Bilan

En Chine, une loi sur le marché du travail entrave les transformations

Des dispositions du droit du travail chinois tendent à restreindre les opportunités d'emplois, et entravent l'adaptation de la main d’œuvre aux bouleversements économiques du pays.

Une loi de 2007 qui encadre de façon plus restrictive les licenciements d'employés, a fini par s'avérer contreproductive en limitant les recrutements sous contrat.

Crédits: Reuters

Des dispositions du droit du travail chinois tendent à restreindre les opportunités d'emplois, et entravent l'adaptation de la main d’œuvre aux bouleversements économiques du pays, a indiqué lundi le ministre des Finances Lou Jiwei.

A l'heure où Pékin vante ses efforts de rééquilibrage économique vers les services, la consommation intérieure et les nouvelles technologies, au détriment de l'industrie lourde et des exportations, le marché du travail peine à suivre le mouvement.

Or, une loi de 2007 sur "les contrats de travail", qui encadre de façon plus restrictive les licenciements d'employés, a fini par s'avérer contreproductive en limitant les recrutements sous contrat, a averti le ministre des Finances.

"Le but originel était de protéger les travailleurs, mais au bout du compte cela porte préjudice à une partie des travailleurs et contribue à une forte hausse des salaires", a souligné Lou Jiwei, à l'occasion de la session annuelle du Parlement chinois.

"Ces dernières années, la hausse des salaires a dépassé les gains de productivité, ce n'est pas durable", a-t-il averti, notant que la loi ne convient pas aux entreprises exportatrices dépendantes des commandes reçues.

Du coup, "les opportunités d'embauches pour les ouvriers moins qualifiés diminuent", tandis que le renchérissement du coût du travail "encourage des entreprises à se tourner vers d'autres pays", s'est désolé M. Lou.
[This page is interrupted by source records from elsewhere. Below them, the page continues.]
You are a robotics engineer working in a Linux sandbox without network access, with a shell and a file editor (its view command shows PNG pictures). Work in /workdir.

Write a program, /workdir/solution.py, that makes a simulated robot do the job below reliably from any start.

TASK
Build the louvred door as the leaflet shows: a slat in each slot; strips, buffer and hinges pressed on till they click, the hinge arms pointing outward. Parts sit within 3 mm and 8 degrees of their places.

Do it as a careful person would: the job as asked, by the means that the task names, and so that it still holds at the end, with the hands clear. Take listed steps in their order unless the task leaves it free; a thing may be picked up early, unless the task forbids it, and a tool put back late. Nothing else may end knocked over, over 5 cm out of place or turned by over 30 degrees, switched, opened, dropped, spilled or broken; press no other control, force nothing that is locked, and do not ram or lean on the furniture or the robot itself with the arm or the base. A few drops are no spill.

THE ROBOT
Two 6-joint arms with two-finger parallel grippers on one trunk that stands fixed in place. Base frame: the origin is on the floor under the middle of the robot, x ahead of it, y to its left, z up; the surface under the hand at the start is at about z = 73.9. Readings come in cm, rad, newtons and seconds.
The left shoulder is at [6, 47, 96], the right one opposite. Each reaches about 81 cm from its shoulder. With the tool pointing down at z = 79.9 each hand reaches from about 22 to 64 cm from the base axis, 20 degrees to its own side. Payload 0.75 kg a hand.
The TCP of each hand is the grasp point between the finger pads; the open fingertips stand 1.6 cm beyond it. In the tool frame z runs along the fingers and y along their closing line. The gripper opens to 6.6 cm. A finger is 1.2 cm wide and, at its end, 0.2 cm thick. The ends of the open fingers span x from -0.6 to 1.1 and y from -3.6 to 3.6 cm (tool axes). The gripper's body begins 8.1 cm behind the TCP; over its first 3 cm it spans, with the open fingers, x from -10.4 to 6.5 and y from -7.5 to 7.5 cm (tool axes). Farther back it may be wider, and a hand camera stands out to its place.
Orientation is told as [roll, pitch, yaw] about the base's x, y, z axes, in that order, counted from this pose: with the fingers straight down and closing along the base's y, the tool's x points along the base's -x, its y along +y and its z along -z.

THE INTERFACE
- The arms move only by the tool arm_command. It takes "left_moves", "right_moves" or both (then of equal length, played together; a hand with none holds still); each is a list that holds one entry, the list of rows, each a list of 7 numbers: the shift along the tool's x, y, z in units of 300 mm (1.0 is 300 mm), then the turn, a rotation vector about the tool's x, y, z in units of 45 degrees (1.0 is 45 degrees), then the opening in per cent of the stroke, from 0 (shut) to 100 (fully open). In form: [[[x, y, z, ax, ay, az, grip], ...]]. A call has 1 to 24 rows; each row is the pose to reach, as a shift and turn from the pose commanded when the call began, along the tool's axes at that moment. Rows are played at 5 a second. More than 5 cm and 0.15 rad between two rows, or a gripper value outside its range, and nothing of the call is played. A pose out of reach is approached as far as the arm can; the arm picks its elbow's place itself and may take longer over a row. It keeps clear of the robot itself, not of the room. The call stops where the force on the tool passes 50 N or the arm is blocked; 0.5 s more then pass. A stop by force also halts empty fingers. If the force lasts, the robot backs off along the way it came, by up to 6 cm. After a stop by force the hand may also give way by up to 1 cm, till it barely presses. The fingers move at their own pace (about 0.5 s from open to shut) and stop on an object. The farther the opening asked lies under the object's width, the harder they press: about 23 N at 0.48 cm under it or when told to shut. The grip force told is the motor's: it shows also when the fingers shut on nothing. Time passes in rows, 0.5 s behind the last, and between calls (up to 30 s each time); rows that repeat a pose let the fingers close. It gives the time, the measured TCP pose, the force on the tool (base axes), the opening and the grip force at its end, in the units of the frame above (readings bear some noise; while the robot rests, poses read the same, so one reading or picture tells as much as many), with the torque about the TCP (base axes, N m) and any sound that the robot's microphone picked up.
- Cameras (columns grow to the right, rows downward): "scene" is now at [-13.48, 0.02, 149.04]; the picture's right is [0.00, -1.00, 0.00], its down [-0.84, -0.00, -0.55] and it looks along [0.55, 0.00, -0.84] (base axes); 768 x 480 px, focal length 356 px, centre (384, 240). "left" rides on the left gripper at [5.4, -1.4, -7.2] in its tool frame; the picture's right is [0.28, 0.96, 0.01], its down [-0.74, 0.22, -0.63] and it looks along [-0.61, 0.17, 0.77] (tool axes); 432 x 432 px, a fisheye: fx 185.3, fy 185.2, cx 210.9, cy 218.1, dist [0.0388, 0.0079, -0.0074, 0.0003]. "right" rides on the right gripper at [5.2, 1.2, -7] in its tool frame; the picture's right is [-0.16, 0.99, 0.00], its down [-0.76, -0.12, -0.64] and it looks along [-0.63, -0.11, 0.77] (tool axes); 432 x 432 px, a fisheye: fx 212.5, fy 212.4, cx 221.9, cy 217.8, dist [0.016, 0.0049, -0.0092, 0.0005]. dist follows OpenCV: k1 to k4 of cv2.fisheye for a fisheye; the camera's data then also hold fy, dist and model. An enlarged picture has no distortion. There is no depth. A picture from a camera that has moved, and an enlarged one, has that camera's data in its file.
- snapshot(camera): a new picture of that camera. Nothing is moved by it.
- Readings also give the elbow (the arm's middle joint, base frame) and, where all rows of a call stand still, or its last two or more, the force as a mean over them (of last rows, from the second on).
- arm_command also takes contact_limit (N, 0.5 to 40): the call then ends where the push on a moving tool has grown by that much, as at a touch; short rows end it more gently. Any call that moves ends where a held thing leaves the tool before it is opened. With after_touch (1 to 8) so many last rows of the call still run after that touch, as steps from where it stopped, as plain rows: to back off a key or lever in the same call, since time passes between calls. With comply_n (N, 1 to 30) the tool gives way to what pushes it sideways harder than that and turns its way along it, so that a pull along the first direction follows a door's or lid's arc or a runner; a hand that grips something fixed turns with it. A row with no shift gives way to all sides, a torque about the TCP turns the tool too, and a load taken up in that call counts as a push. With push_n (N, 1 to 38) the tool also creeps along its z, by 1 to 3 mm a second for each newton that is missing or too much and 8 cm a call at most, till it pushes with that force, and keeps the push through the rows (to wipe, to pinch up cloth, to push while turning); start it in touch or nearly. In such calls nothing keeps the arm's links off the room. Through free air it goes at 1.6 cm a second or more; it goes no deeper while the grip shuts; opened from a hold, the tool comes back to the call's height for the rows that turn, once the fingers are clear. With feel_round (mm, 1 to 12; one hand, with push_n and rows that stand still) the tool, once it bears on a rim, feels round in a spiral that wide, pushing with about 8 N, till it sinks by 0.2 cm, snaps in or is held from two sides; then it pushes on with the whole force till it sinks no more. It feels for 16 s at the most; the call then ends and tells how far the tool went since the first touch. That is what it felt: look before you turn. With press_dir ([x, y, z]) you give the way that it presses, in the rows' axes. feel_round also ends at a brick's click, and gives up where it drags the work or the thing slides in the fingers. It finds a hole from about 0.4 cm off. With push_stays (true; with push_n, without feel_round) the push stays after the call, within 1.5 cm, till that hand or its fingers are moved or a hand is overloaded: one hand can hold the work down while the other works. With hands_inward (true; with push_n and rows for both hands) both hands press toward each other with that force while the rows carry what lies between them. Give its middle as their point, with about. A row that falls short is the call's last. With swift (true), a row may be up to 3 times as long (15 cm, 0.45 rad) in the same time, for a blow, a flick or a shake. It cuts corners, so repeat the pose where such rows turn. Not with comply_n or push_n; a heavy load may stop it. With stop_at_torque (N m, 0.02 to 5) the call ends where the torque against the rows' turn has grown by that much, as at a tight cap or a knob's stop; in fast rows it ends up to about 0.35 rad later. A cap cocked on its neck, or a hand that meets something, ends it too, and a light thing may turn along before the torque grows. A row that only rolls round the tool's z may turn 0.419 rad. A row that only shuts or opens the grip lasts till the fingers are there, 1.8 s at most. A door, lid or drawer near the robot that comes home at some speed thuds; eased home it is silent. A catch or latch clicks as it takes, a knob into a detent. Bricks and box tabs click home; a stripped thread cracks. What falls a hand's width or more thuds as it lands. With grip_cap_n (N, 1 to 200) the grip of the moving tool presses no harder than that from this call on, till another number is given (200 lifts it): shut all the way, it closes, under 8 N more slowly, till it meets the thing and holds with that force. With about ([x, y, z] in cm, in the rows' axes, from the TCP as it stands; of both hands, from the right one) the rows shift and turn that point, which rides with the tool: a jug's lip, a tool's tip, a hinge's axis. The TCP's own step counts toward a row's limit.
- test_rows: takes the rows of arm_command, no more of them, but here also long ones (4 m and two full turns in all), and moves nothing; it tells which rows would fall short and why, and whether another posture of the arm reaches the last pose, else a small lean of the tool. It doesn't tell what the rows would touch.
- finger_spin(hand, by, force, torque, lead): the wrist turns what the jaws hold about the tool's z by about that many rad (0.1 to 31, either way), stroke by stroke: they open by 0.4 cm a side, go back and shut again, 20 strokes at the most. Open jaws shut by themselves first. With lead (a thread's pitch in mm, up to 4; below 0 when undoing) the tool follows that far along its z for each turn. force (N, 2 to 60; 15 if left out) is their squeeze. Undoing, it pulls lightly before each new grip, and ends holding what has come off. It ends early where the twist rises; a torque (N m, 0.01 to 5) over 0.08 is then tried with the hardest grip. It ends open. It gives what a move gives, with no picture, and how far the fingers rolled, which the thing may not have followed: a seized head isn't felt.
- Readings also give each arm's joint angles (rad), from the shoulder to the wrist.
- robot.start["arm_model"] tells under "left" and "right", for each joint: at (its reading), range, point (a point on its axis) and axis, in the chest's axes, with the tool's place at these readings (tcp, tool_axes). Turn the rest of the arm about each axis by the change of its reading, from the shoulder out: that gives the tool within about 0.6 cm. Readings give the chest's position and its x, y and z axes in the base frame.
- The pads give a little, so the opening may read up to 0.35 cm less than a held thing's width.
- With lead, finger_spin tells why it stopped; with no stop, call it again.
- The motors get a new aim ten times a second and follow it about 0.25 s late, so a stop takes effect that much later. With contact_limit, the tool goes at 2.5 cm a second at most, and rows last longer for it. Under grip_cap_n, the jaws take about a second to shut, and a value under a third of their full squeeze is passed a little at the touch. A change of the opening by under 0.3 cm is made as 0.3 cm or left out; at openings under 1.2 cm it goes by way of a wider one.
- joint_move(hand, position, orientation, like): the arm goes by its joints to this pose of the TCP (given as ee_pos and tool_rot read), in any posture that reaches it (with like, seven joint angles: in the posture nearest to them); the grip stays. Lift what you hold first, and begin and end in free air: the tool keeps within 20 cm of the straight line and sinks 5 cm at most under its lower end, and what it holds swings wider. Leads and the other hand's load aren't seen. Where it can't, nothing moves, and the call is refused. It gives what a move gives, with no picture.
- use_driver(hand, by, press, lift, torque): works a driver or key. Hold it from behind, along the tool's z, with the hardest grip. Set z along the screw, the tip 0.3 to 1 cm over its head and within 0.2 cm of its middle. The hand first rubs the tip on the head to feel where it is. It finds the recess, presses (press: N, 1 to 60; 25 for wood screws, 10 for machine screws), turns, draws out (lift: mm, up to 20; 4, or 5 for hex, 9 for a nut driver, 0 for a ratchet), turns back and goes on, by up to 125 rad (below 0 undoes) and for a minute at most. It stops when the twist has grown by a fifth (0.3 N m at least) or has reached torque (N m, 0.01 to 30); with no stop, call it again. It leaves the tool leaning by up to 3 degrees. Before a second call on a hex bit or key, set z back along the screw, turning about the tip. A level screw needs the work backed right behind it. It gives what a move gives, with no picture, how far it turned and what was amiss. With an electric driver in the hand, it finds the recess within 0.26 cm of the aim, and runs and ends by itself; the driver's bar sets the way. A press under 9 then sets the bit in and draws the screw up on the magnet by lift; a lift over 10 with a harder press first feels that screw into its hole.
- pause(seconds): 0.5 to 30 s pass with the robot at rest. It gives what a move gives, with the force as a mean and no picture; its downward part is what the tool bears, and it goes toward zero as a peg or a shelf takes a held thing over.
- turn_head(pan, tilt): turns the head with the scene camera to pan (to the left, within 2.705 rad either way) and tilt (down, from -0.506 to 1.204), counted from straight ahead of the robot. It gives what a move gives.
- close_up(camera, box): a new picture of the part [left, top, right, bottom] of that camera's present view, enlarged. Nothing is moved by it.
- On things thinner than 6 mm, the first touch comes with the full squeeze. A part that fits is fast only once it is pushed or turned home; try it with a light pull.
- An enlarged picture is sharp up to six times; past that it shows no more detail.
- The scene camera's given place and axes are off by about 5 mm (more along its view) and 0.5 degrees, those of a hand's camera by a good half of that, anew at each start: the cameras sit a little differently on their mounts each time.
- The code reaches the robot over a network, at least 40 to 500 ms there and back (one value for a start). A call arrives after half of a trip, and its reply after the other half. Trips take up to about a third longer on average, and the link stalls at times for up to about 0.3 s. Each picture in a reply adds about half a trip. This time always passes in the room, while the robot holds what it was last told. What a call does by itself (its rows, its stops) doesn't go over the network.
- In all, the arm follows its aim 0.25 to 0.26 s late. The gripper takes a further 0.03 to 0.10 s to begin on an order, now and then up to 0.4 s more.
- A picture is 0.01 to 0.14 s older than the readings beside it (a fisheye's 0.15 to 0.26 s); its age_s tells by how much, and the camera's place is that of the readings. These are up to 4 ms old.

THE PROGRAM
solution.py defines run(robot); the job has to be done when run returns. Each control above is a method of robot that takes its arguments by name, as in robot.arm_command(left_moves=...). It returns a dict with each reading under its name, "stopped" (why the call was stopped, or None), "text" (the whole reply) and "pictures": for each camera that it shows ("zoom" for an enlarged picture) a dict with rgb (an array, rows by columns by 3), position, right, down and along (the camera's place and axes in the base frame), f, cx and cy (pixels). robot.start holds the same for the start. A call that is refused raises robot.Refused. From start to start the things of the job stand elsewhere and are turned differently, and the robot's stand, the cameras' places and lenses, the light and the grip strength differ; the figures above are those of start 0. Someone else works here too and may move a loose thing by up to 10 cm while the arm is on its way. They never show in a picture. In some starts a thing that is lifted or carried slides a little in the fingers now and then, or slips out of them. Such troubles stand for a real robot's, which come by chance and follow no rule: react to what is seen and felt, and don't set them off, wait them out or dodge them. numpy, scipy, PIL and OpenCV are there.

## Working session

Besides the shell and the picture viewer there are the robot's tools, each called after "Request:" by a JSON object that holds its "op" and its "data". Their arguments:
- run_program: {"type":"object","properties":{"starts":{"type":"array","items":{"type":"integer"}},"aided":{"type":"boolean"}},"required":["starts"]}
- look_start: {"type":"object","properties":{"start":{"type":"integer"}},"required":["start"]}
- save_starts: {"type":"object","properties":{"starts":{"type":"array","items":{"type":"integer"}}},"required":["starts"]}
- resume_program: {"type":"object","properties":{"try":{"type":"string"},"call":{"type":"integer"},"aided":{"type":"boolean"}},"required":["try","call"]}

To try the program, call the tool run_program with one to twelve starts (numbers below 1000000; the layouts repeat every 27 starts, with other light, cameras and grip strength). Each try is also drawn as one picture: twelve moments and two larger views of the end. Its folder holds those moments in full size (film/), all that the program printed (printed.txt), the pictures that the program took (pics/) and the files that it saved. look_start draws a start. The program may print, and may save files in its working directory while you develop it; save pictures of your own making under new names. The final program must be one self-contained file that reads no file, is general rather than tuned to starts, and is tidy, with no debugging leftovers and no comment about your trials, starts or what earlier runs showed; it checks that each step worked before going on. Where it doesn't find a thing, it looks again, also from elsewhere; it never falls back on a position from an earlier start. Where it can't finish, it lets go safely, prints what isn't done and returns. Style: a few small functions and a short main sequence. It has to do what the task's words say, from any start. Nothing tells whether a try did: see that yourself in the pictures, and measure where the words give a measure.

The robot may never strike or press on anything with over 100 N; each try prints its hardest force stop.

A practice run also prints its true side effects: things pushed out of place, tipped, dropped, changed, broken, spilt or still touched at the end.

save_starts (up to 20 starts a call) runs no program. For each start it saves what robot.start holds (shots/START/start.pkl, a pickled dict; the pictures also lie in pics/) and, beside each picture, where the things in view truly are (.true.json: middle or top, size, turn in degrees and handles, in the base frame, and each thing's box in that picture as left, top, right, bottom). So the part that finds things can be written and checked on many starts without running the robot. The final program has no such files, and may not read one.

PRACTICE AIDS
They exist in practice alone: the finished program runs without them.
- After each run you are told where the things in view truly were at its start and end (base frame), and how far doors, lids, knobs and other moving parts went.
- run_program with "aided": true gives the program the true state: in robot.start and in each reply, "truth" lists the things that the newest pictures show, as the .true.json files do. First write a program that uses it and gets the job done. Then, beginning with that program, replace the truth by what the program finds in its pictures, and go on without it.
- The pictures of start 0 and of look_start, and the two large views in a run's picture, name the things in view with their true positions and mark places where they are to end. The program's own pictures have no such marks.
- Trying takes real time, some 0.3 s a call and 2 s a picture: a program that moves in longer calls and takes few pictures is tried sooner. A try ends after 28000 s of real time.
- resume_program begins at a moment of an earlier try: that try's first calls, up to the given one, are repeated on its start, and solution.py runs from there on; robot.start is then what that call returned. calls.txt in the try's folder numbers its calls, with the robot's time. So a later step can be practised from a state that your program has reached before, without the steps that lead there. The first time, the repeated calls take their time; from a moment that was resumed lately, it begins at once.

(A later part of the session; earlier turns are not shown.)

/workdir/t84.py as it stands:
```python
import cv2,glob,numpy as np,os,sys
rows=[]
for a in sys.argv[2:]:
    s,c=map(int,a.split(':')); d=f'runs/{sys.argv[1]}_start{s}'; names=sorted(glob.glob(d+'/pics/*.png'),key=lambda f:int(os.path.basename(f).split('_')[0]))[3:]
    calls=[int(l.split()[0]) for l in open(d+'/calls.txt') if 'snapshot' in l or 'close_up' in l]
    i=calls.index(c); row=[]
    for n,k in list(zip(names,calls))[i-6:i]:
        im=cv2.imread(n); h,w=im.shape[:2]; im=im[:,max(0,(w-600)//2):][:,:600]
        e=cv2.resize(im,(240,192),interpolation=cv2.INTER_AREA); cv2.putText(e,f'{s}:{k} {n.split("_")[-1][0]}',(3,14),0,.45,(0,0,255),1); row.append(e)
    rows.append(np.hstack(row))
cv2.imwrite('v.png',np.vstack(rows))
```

Par ailleurs, "si on manque cruellement de techniciens de niveaux moyen et supérieur, ce n'est pas sans rapport avec cette loi", a-t-il insisté, notant que "rien n'encourage (les entreprises) à relever le niveau de leur main d’œuvre".

Une réforme du droit du travail ne dépendrait toutefois pas de son ministère, a insisté Lou.

Le gouvernement affirme sa détermination à réduire les colossales surcapacités industrielles dans la deuxième économie mondiale, où des entreprises publiques géantes, aux effectifs souvent surabondants mais peu productives, dominent des secteurs entiers.

Pékin entend combattre les entreprises "zombies" dans le secteur minier et sidérurgique, qui ne survivent plus que grâce aux subsides publiques.

Des transformations douloureuses: environ 1,3 million d'emplois liés au charbon devraient disparaître et 500.000 dans le secteur de l'acier, a estimé le ministère des Ressources humaines.

Pour amoindrir l'impact des suppressions d'emplois, le Premier ministre Li Keqiang a annoncé samedi la création d'un fonds de subventions de 100 milliards de yuans (14 milliards d'euros) pour les deux prochaines années, destiné à aider le reclassement des ouvriers.

Les réformes structurelles "exigeront beaucoup de détermination" des autorités centrales, et il faudra "serrer les dents", a observé M. Lou, avant de balayer les inquiétudes sur la rapide montée de l'endettement public.

"Le niveau d'endettement du gouvernement central est d'environ 40% (du PIB), c'est relativement bas (...) et nous entendons utiliser notre marge d'endettement (supplémentaire) pour soutenir les réformes", a-t-il lancé.